Filipino-American track and field athlete

Eric Shauwn Brazas Cray (born November 6, 1988) is a Filipino-American track and field athlete who competes in sprinting and hurdling events. He represented the Philippines at the 2013 World Championships in Athletics, competing in the hurdles. He won gold medals at the Southeast Asian Games in 2013, 2015, 2017, 2019, 2021 and 2023. Cray currently holds the Filipino national record for the 400 metres hurdles and 100 metres.

==Early life and education==
Cray was born in Olongapo to Ellis Jr. and Maria Cray Fish, before moving to Sacramento, California. His mother is a Filipina caregiver working in the U.S., while his father is an American cab driver. He has three sisters. He studied at James Madison High School in San Antonio, Texas in the United States for his secondary education. He has a degree in Education at Bethune–Cookman University and a master's degree in Human Relations at University of Oklahoma.

==Career==
Cray took up track and field when he was still in high school, competing for the James Madison High School at the district, regional and state championships. He also competed for the Bethune-Cookman University at the NCAA of the United States.

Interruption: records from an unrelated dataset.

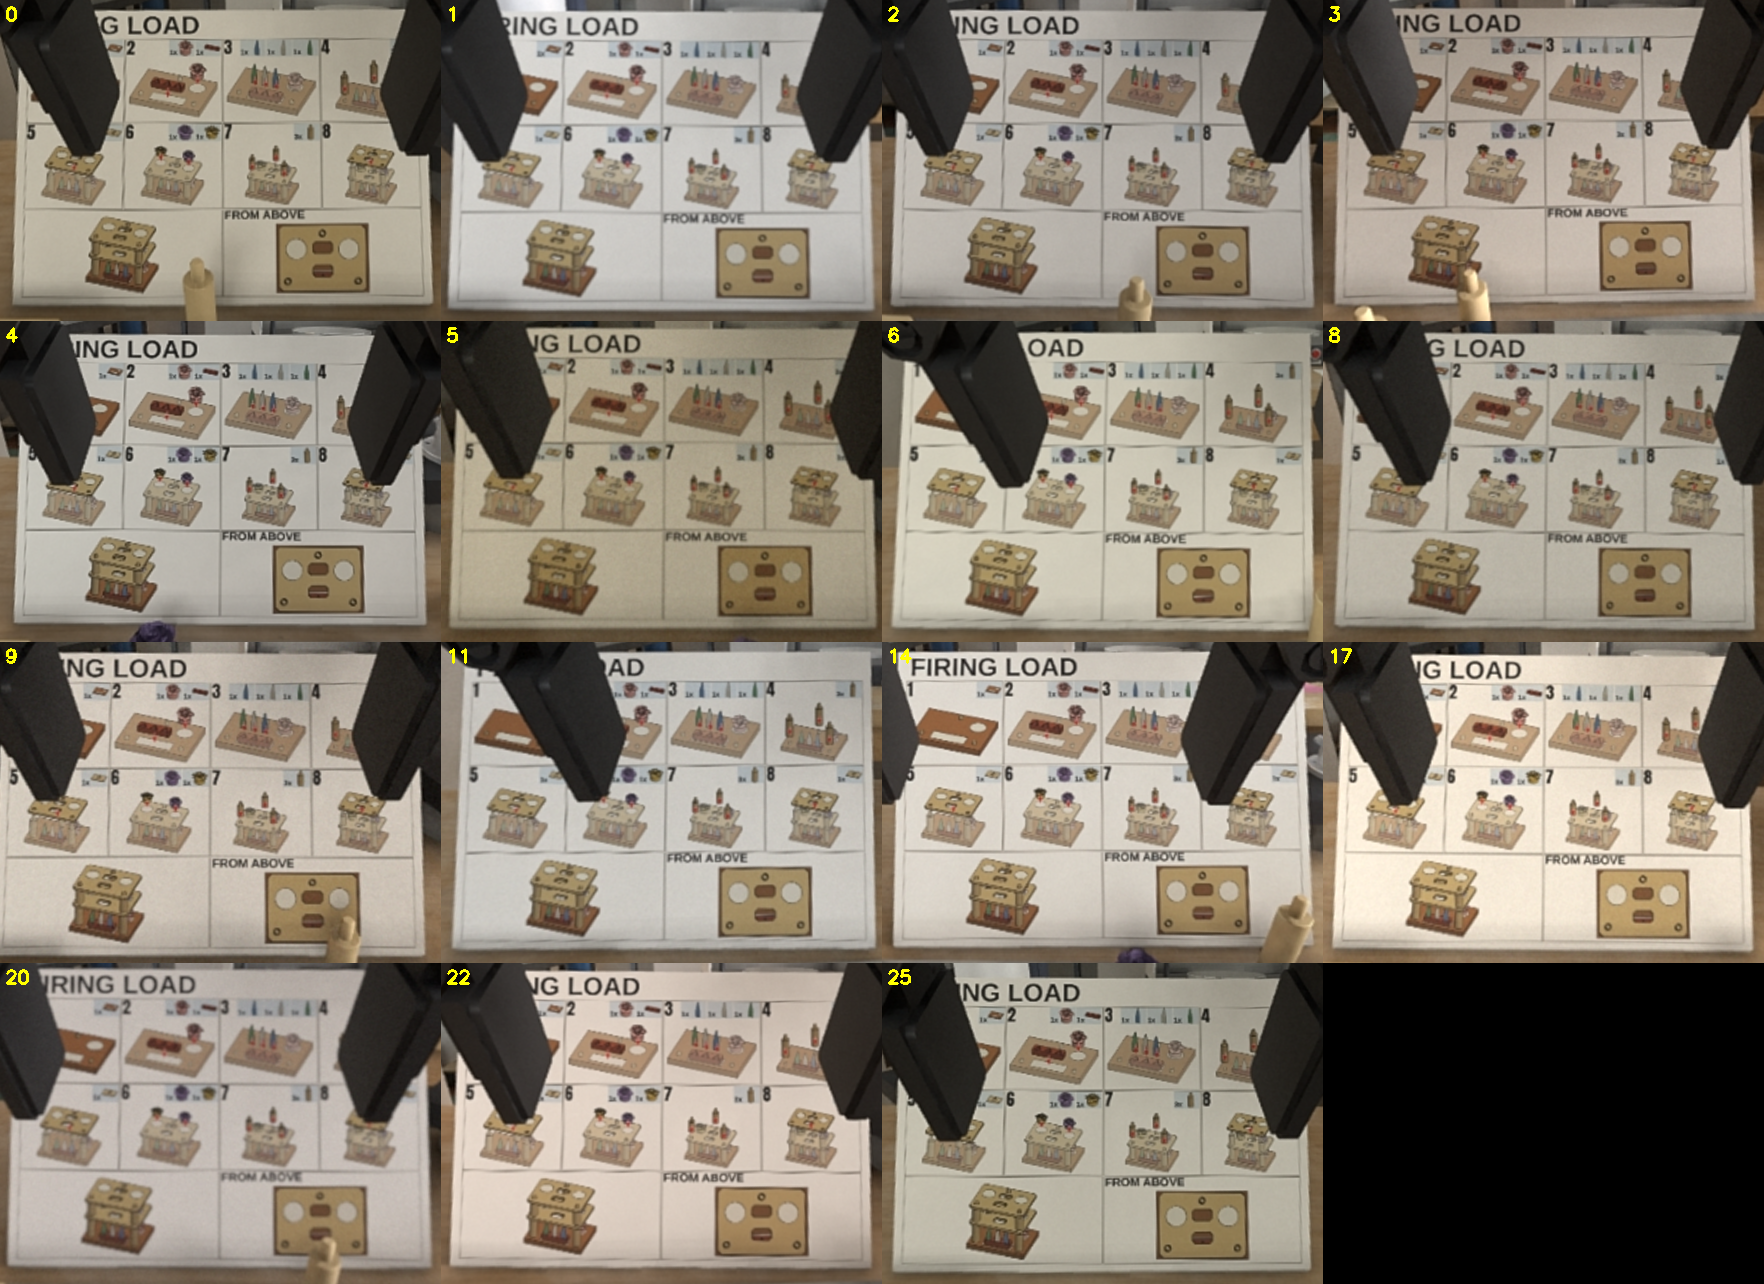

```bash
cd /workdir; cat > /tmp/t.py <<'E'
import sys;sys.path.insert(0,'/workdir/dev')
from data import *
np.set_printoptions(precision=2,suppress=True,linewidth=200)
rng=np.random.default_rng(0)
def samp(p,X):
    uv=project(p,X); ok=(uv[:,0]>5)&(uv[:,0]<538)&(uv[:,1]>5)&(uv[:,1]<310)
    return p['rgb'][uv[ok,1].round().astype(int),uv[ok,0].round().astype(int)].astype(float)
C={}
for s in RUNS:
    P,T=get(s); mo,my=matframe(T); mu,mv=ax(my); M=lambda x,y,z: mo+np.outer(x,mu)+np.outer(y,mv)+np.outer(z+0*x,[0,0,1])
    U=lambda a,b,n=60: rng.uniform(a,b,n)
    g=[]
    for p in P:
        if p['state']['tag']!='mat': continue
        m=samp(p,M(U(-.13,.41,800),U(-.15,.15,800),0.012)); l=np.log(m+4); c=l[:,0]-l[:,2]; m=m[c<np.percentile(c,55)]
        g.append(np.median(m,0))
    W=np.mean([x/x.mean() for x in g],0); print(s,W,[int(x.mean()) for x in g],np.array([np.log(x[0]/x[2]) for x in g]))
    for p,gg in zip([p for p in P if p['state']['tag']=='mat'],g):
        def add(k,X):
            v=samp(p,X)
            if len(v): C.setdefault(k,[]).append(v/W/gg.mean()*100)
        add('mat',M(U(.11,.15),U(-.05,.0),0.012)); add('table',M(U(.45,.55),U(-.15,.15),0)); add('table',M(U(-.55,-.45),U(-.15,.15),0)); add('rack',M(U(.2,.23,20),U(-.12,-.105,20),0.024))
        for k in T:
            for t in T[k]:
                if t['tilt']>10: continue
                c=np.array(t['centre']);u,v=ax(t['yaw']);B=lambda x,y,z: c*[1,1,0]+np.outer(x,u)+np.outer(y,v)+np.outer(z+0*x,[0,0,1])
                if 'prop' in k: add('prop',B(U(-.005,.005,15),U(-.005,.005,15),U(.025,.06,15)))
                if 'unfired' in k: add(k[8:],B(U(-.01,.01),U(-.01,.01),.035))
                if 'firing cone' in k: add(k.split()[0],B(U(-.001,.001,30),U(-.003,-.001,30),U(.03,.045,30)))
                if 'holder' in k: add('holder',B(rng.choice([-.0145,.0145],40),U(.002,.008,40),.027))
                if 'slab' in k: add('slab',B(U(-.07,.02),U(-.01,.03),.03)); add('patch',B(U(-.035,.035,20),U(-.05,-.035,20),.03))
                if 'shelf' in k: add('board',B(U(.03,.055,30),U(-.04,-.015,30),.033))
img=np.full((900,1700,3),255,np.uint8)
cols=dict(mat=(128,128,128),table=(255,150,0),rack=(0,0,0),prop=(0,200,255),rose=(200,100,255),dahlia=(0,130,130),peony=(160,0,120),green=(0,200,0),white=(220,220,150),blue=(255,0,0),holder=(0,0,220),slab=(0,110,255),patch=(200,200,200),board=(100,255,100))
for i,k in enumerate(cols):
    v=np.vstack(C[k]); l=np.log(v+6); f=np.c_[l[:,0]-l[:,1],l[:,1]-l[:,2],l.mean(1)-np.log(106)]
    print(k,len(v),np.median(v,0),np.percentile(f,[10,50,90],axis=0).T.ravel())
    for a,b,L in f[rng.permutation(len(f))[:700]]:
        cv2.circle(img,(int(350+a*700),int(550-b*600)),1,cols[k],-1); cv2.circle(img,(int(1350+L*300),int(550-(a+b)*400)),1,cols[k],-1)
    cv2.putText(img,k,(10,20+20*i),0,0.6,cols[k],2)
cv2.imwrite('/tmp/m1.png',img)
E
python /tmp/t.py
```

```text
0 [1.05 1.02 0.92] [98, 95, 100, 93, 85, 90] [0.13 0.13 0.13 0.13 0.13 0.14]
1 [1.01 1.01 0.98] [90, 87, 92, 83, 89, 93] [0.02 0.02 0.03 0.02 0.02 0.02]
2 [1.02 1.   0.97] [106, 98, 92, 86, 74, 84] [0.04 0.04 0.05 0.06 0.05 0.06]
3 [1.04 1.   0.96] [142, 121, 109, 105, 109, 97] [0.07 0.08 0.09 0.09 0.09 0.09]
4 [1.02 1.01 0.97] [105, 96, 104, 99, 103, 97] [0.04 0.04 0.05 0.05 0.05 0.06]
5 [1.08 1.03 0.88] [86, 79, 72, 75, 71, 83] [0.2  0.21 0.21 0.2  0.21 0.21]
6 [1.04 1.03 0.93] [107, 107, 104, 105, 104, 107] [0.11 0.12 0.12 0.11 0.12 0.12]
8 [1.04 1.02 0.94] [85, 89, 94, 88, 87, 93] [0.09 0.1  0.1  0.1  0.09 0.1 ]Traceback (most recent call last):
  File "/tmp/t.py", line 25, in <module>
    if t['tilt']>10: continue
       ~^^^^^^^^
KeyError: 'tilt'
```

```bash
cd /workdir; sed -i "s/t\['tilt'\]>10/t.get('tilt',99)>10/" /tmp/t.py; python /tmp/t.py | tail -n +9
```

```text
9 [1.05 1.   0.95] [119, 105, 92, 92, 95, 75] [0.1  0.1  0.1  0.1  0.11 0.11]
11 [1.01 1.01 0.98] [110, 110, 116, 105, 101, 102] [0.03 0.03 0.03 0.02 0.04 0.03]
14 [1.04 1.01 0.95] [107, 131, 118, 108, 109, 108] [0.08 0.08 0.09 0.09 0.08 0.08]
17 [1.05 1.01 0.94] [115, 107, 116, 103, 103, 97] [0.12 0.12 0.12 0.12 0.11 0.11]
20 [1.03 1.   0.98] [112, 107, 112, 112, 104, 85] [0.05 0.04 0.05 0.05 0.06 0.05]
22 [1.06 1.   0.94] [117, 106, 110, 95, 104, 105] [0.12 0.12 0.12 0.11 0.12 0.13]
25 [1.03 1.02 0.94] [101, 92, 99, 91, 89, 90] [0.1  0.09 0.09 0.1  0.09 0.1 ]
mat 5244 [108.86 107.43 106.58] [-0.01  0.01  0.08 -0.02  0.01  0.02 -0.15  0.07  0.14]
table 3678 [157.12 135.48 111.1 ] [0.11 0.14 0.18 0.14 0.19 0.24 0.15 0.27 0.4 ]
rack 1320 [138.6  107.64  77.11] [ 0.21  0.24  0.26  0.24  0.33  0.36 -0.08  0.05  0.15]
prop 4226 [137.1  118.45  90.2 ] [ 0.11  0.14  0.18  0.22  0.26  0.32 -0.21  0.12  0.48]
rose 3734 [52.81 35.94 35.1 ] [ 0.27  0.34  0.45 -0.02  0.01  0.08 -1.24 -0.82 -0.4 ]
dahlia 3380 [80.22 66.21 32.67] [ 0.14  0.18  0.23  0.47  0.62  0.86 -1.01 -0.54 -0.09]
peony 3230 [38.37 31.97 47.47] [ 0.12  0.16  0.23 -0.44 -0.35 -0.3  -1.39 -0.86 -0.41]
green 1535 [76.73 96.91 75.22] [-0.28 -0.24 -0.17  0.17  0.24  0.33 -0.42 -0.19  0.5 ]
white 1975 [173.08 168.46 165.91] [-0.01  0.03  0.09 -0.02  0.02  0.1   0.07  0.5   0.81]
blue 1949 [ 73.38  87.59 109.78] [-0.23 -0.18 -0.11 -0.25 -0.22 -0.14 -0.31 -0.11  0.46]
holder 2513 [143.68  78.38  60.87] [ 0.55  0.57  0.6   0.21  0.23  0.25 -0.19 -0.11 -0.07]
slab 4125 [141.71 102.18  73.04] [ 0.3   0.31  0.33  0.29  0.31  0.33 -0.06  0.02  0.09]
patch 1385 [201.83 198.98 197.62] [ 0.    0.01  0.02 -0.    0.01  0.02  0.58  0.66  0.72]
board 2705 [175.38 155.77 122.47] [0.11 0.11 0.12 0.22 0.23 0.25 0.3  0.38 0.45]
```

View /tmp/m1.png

He holds dual American-Filipino dual citizenship but decided to compete for the Philippines in December 2011 upon the request of his mother. The application to compete for the Philippines was approved in 2013 by the IAAF.

He set a new national record and games record in the 400 m hurdles while winning at the 2015 Southeast Asian Games, setting a time of 49.40 seconds. Cray managed to win a bronze at the 60 m event at the 2016 Asian Indoor Athletics Championships. While he only finished seventh in the 400 m hurdles semifinals at the 2016 Summer Olympics with a time of 49.37 seconds, which itself already broke his national and Southeast Asian Games record, he set a better record earlier during the Heat 4 qualifying event with a time of 49.05.

Cray won the gold medal at the 400 meter hurdles event at the 2017 Asian Athletics Championships clocking 49.57 seconds ending his country's 8 year gold drought in the continental tournament.

Cray took the silver in the 60m Dash at the 2017 Asian Indoor Games in Asghartan, Turkmenistan.

At the 2019 Southeast Asian Games, Cray had a poor opening to his campaign after he was disqualified in the 100 meter run after two false starts. However he redeemed himself after winning the gold medal in the 400 meter hurdles and helped clinch the gold for his country in the mixed-gender 4x100 relay event.

==Personal life==
In 2015, Cray reportedly had a fiancé and two children. His sisters are involved in sports; two were track and field athletes and one is a basketball coach, and another is a licensed cosmetologist. He considers American sprinter Michael Johnson his hero in the sport.